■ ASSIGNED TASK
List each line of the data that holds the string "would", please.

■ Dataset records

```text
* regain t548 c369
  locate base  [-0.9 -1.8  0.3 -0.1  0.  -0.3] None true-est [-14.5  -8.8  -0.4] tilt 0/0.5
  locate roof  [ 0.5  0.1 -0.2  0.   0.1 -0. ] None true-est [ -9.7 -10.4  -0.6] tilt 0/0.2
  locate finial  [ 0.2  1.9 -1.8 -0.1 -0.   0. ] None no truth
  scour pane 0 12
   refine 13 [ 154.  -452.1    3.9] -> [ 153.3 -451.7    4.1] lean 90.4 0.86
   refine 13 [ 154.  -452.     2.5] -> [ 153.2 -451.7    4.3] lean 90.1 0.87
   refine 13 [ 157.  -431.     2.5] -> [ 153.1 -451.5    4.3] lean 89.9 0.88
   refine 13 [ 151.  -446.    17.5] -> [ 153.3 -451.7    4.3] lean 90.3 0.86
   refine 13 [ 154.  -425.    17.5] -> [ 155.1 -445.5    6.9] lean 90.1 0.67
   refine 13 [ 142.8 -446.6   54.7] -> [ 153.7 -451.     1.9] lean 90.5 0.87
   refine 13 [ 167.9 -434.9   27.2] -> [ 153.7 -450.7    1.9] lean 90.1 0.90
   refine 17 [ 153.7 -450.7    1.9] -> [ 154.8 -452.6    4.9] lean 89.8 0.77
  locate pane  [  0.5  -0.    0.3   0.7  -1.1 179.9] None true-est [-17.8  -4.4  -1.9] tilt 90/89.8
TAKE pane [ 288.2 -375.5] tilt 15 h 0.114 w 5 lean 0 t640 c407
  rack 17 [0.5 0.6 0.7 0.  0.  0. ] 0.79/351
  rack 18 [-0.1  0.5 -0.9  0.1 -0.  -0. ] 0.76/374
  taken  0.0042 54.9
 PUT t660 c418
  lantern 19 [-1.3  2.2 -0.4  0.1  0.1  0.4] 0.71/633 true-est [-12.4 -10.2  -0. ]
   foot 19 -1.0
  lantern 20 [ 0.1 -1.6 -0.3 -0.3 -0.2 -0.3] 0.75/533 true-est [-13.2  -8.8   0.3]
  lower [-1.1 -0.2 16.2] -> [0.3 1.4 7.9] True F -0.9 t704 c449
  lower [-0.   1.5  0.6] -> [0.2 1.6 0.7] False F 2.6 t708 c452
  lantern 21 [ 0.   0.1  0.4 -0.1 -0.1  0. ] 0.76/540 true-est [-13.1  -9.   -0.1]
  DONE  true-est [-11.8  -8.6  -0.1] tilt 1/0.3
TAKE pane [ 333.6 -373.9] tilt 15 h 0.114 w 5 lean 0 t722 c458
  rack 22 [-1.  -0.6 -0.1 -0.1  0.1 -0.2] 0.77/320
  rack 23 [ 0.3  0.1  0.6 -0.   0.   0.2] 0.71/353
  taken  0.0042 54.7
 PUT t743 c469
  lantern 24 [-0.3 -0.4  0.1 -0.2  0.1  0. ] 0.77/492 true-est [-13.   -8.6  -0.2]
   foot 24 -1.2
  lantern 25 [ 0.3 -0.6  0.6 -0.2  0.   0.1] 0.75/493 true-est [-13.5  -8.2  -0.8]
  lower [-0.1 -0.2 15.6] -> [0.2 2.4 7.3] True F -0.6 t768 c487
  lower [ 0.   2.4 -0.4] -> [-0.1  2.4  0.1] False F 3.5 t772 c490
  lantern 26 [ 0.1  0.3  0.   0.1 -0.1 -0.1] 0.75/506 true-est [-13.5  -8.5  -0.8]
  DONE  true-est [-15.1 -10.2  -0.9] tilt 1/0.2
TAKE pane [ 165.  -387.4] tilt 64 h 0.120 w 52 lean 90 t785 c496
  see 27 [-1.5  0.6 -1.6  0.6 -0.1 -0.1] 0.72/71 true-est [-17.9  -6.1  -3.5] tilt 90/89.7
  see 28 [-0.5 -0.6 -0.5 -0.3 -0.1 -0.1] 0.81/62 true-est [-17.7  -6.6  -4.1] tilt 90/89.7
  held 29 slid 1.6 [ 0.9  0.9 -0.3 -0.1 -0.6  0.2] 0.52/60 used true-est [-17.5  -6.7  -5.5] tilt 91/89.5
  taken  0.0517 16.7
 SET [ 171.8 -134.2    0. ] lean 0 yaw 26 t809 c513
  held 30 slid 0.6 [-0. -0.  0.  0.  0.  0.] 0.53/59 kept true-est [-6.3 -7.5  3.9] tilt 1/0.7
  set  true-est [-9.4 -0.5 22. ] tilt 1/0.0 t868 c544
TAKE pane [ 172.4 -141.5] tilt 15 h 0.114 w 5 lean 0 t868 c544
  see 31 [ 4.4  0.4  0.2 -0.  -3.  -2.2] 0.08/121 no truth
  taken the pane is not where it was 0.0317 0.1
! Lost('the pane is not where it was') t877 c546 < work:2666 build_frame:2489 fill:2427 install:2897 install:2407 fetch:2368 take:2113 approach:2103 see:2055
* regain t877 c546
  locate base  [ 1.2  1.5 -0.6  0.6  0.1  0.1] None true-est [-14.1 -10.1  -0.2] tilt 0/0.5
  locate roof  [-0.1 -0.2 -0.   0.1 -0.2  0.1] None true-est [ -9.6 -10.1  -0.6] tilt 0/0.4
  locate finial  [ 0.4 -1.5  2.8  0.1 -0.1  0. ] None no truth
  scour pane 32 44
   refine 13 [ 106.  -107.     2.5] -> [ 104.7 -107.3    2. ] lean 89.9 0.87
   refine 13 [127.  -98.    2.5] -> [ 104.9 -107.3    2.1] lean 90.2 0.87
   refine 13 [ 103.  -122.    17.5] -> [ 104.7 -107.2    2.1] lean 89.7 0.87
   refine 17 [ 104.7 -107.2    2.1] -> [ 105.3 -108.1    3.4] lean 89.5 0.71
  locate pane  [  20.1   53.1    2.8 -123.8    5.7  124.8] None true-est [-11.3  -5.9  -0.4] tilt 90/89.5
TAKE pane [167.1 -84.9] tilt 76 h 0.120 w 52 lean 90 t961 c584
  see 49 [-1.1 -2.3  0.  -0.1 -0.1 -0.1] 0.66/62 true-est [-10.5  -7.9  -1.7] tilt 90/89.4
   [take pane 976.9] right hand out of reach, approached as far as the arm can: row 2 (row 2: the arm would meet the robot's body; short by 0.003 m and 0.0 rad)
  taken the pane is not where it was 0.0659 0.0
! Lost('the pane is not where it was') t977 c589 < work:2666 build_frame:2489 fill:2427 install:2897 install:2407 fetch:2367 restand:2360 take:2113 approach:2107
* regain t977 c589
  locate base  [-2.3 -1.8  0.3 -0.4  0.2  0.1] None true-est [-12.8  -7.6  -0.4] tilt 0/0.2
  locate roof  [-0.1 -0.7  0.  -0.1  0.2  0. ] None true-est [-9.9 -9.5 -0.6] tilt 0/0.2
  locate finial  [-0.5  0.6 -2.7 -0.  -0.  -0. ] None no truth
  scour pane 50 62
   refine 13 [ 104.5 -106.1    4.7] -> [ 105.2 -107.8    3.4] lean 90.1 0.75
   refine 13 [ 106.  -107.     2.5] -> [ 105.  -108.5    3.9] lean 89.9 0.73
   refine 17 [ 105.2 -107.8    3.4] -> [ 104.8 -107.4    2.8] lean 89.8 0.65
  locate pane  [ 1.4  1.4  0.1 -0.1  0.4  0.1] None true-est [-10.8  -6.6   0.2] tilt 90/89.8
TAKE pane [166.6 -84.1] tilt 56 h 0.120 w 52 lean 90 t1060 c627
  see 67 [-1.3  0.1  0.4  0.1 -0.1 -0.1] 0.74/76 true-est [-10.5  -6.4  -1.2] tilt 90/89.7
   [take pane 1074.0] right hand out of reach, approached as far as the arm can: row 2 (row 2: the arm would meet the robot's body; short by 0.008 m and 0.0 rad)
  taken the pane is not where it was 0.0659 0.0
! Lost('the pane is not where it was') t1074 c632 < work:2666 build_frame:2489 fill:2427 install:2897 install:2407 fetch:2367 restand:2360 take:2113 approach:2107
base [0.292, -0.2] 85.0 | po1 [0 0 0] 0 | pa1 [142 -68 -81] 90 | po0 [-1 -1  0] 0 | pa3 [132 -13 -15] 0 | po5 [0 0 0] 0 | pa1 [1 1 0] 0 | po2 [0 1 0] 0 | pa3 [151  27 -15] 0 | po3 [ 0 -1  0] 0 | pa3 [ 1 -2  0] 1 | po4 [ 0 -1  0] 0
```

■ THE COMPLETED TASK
   [take pane 976.9] right hand out of reach, approached as far as the arm can: row 2 (row 2: the arm would meet the robot's body; short by 0.003 m and 0.0 rad)
   [take pane 1074.0] right hand out of reach, approached as far as the arm can: row 2 (row 2: the arm would meet the robot's body; short by 0.008 m and 0.0 rad)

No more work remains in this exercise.